Ses premiers travaux concernant le Floréal avaient débuté en 2014 dans les archives françaises, mais c’est par hasard qu’il a finalement retrouvé le bâtiment en 2023. Installée dans la zone pour localiser l’ancre perdue d’un autre navire, son équipe en avait profité pour sonder l’espace plus largement finissant par détecter une épave qui fût rapidement identifiée par un robot sous-marin comme étant celle du Floréal.
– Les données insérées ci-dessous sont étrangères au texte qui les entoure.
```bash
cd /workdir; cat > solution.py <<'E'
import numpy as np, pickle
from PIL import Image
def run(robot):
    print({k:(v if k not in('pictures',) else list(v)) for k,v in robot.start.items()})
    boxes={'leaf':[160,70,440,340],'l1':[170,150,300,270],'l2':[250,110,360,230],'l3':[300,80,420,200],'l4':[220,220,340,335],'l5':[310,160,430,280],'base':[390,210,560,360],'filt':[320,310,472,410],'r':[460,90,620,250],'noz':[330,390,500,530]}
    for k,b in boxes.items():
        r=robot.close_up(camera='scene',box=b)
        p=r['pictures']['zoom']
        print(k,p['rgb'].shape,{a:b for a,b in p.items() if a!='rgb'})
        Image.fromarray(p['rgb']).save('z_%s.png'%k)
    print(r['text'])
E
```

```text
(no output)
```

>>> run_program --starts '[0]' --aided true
Selon les premiers témoignages, les périscopes du sous-marin sont baissés et l’assiette est à zéro. On peut apercevoir la base du canon de 65 mm ainsi que les tubes lance-torpilles.
Il s’agit de la première découverte dans les eaux grecques d’un sous-marin de la Grande Guerre. Kostas Thoktaris a confirmé que l’épave était en excellent état « comme si le temp s’était arrêté au moment de son naufrage en 1918 »
Lire : Sous-marins et submersibles, Maxime Laubeuf, ouvrage publié initialement en 1918 et republié en 2016 aux Éditions Decoopman avec une préface de l’amiral Jean-Louis Vichot
Caractéristiques techniques :
Type de coque | Sous-marin à double coque |
Tonnage surface | 398 t |
Tonnage en plongée | 550 t |
Longueur | 51,12 m |
Largeur | 4,97 m |
Tirant d’eau | 3,04 m |
Vitesse en surface | 12,30 nœuds |
Vitesse en plongée | 8 nœuds |
Immersion maximale de sécurité | 35 m |
Équipage (off + s-off + mat.) | 2 + 23 |
Armement | 1 tube intérieur d’étrave(1) + 4 tubes carcasse de 450 mm + 2 tubes de 450 mm – 8 torpilles |
Motorisation | 2 chaudières de 360 ch + 2 moteurs électriques de 225 ch |
Propulsion | 2 hélices |
- Enlevé à la suite de l’accident du sous-marin Fresnel le 5 octobre 1908 lors de ses essais. Suite au heurt avec une jetée, le tube lance-torpille traverse la coque et occasionne une voie d’eau.